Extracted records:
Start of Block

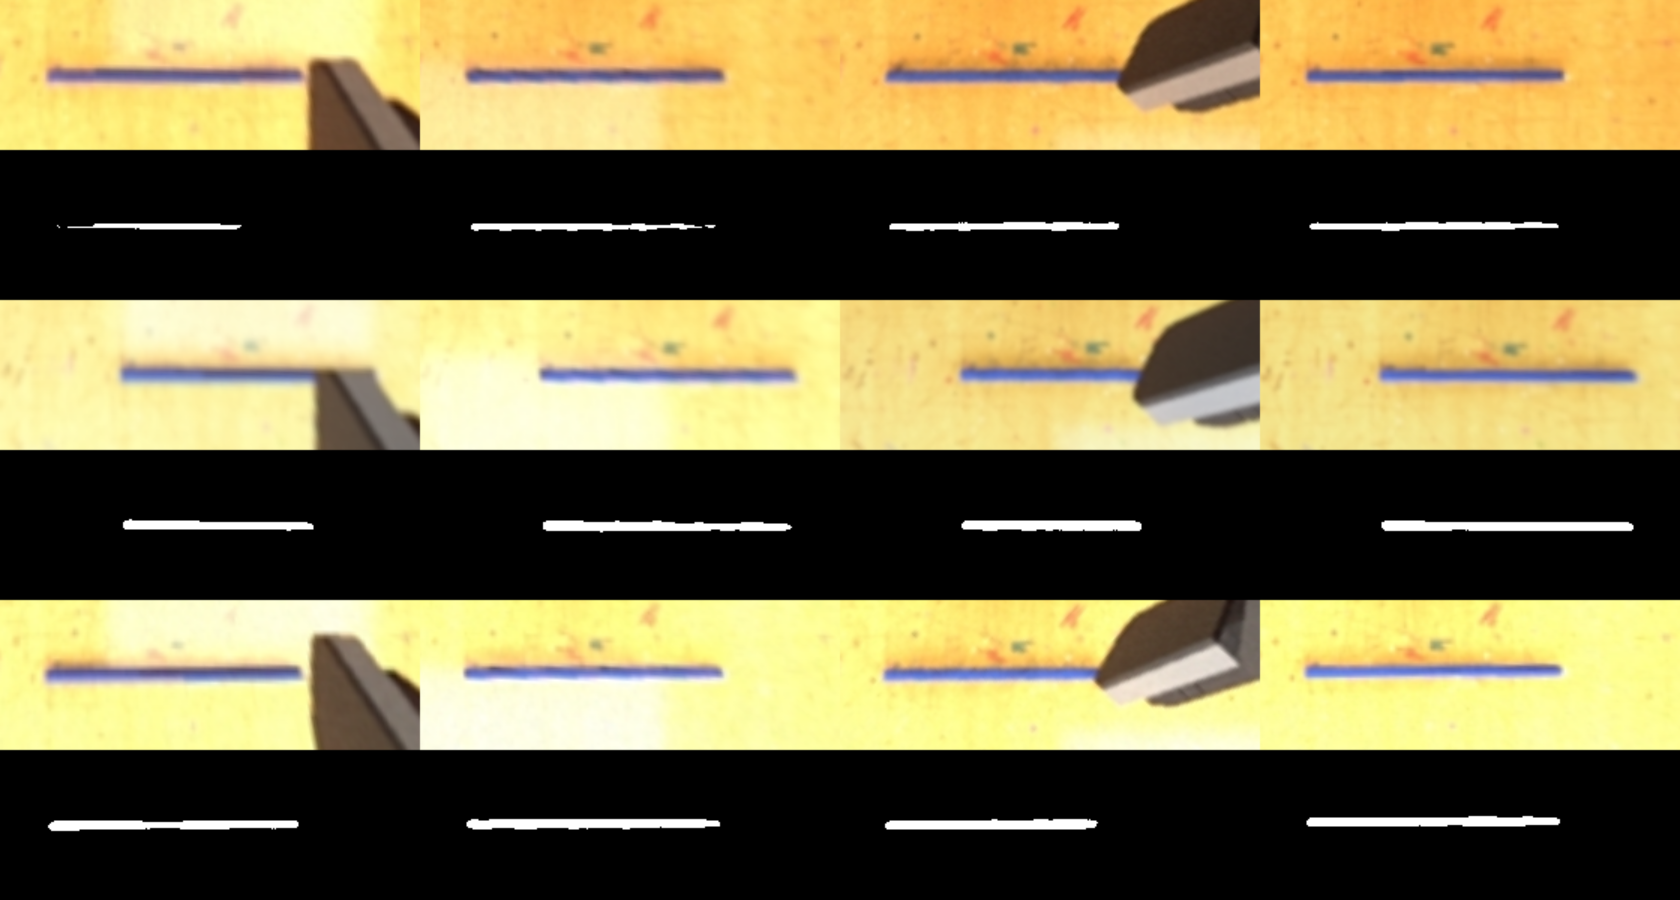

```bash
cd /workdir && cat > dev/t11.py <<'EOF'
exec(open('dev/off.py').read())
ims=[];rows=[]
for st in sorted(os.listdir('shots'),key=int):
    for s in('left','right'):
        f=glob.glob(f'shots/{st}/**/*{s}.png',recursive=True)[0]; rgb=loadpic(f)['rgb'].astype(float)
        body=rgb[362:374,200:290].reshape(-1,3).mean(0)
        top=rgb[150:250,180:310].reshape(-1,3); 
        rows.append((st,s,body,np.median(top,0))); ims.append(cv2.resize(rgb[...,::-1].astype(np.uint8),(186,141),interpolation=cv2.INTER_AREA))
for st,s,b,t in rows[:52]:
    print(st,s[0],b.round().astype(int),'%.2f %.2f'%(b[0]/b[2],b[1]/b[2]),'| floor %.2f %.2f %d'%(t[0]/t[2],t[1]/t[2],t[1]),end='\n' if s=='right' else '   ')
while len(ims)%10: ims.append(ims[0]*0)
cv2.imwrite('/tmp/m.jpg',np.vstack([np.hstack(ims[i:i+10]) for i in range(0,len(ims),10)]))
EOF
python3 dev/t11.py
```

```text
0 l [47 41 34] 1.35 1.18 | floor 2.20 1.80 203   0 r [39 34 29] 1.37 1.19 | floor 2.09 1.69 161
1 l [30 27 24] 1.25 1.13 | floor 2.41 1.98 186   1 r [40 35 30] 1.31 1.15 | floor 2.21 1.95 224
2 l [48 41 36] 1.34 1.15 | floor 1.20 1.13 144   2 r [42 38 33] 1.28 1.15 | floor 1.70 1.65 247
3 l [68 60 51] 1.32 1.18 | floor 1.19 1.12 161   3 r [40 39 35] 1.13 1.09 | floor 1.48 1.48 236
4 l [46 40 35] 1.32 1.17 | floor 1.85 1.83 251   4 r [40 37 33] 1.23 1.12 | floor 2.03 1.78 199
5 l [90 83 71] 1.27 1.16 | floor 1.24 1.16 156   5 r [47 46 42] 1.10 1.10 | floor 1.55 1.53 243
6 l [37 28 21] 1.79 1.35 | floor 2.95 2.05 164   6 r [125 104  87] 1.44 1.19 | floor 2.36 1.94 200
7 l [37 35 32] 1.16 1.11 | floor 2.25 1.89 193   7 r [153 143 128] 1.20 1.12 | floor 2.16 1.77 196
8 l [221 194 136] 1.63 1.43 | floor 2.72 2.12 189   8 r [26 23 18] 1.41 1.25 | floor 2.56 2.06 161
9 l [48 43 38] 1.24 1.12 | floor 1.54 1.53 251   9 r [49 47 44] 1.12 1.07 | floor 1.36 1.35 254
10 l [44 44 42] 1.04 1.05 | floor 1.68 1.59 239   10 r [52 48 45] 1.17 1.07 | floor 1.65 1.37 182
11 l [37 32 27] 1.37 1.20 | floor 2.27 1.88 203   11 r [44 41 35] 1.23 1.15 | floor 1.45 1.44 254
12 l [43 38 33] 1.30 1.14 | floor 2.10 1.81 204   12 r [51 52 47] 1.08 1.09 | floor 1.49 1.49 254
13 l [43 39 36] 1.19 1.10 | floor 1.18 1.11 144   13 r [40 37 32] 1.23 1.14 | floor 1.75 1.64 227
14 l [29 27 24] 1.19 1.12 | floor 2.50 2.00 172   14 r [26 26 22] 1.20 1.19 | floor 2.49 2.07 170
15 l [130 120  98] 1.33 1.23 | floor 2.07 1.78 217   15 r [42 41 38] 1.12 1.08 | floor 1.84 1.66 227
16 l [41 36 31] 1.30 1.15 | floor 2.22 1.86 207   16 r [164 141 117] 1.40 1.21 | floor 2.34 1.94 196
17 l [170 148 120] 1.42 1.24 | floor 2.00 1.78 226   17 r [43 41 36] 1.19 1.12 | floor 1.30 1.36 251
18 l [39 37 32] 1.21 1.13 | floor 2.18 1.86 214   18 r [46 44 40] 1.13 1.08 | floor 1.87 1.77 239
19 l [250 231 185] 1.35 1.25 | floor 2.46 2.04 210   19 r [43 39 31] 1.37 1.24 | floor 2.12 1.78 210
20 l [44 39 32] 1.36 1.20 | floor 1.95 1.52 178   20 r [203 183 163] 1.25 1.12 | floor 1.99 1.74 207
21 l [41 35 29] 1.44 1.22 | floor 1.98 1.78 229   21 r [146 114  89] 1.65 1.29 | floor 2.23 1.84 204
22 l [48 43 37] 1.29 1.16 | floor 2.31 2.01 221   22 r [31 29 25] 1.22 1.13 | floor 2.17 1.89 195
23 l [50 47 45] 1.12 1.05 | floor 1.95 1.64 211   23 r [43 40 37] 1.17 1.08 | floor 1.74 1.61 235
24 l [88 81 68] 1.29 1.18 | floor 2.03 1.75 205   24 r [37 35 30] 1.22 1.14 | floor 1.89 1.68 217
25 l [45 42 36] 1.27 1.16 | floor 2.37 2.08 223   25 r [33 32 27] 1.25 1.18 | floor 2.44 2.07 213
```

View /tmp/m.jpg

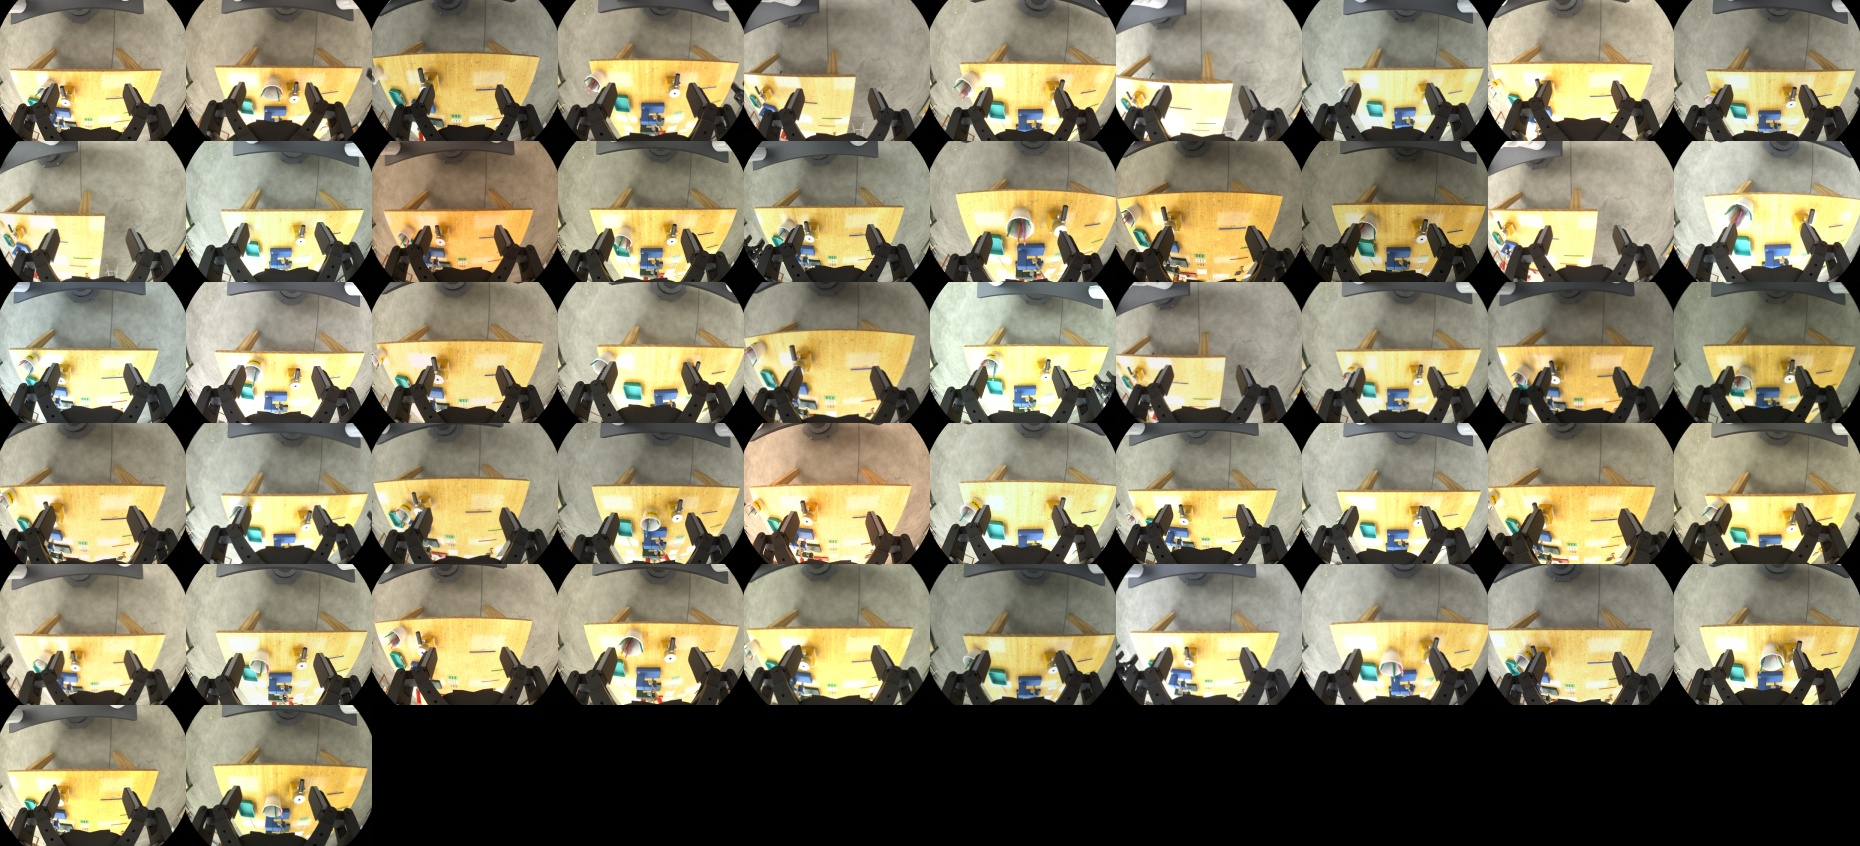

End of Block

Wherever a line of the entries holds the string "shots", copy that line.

for st in sorted(os.listdir('shots'),key=int):
        f=glob.glob(f'shots/{st}/**/*{s}.png',recursive=True)[0]; rgb=loadpic(f)['rgb'].astype(float)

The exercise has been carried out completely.